Is WikiLeaks acting as a convenient American tool to smear Pakistan’s intelligence service, the ISI? And to what end? Continuing with our coverage of the global reaction to the WikiLeaks textual bombshell, this editorial from Pakistan’s The Nation charges the U.S. with looking for someone to blame for its fast-approaching defeat in the Hindu Kush – and that the massive trove of documents released by WikiLeaks is Washington’s way of scapegoating Pakistan’s top intelligence service, the ISI.
The editorial from The Nation says in part:
To circulate accusatory material, albeit unverified, confusing and largely based on input from an unfriendly if not hostile source, is an outrageous misuse of freedom of the press. There can be little doubt that the WikiLeaks story, which alleges that the ISI is providing every aid possible to certain Taliban factions to enable them to fight U.S.-led NATO forces and which has been widely distributed by even prestigious media in the West, has been leaked with sheer malafide intent. This constitutes the latest malicious attempt to discredit the intelligence agency of Pakistan’s Army by depicting it as a villain out to throw a spanner into the works of America’s inevitable march toward victory in the war on terror.

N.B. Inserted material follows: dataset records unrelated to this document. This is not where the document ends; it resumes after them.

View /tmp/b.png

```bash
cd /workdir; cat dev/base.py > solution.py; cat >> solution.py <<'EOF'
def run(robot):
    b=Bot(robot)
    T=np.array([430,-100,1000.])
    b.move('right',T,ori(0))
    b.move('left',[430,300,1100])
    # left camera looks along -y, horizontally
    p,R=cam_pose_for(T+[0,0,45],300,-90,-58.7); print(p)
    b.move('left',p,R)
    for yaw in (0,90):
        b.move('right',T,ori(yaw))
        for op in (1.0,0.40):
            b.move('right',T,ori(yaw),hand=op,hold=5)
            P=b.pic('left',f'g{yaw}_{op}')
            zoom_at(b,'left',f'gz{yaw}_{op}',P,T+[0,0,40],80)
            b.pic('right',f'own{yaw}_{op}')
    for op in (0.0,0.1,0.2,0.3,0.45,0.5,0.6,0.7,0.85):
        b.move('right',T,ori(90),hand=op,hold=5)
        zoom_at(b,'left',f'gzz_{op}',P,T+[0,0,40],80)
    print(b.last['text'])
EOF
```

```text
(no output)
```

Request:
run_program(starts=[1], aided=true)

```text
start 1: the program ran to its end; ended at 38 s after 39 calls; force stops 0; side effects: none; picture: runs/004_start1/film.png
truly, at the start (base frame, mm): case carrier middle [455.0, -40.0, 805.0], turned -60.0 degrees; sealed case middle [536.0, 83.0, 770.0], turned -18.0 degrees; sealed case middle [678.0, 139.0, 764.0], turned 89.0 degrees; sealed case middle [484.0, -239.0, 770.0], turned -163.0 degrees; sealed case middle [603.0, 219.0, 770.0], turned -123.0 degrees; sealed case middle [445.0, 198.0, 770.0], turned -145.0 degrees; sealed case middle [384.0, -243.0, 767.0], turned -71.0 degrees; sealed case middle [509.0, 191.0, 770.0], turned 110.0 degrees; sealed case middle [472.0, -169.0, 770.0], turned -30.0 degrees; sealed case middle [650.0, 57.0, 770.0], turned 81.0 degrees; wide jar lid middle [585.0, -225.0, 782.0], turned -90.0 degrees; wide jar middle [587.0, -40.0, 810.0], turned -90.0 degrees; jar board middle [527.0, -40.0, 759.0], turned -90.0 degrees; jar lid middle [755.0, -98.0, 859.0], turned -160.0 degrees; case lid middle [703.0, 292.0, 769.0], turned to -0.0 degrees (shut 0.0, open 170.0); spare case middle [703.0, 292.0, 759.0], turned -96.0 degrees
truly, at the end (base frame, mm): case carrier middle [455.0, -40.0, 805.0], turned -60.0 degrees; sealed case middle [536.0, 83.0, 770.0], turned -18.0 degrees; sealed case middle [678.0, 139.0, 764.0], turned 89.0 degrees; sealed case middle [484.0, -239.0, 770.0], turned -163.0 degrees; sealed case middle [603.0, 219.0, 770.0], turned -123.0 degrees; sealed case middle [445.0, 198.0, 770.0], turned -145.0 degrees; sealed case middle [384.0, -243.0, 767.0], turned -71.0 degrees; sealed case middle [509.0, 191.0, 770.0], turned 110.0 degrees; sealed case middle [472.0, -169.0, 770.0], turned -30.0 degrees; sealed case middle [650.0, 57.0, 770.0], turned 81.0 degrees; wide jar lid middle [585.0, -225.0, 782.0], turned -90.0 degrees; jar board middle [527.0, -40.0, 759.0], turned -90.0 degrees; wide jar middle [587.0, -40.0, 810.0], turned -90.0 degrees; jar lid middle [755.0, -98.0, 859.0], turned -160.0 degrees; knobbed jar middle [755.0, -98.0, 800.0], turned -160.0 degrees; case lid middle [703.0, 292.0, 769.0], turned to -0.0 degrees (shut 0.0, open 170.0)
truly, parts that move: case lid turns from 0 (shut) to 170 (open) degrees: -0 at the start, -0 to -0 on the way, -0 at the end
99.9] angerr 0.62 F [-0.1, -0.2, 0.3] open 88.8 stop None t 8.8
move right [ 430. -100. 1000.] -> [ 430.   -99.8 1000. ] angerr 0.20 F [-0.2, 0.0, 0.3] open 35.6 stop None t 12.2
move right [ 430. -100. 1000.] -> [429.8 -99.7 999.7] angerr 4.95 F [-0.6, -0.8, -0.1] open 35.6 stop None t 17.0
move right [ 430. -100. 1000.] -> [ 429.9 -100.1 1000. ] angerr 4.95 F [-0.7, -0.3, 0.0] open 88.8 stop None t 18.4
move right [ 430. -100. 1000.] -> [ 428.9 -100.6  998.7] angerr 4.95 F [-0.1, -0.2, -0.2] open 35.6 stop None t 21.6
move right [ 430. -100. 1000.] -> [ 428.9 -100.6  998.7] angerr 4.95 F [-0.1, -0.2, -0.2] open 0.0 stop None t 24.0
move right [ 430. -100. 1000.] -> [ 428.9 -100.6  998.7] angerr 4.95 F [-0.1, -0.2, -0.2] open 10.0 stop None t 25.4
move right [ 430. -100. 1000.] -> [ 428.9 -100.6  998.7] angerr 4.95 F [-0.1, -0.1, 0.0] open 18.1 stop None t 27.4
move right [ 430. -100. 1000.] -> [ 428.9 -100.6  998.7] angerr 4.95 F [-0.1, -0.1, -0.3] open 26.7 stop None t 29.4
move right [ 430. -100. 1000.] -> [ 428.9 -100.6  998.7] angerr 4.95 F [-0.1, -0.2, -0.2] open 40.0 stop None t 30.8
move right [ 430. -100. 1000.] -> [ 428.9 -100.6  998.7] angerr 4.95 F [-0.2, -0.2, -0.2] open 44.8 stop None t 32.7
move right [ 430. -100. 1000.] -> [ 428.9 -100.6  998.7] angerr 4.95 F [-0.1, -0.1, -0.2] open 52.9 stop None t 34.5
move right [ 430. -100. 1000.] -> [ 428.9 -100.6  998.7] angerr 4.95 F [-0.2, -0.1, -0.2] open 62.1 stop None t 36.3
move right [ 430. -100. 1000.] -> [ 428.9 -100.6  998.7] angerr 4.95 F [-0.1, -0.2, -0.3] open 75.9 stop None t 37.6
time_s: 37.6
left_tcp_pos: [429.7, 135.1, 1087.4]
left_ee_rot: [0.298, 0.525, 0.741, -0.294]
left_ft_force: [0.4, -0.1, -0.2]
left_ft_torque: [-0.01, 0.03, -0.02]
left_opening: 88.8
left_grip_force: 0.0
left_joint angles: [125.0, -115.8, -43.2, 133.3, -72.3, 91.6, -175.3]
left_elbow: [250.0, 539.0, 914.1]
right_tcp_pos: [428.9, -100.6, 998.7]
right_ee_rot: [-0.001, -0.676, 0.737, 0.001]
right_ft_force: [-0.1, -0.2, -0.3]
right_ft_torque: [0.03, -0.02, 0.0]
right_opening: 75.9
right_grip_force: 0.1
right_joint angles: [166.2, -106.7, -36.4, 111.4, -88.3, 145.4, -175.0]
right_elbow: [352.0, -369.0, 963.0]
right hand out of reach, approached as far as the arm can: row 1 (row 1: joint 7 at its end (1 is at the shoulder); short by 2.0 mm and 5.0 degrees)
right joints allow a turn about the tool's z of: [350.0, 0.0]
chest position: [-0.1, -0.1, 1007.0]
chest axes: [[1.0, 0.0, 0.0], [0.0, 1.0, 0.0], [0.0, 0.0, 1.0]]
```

Washington is desperately trying to find an honorable way out of the deepening Afghan quagmire, but doesn’t want to be labeled as the vanquished. The “spoiler” ISI is the perfect fit for pressurizing Islamabad to move into North Waziristan, even if to do so would be counterproductive to its own interests. But in the opinion of American strategists, this strategy holds the last hope of turning defeat into victory. … One wonders what other proof our U.S.-subservient leaders need in order to realize who our real enemy is!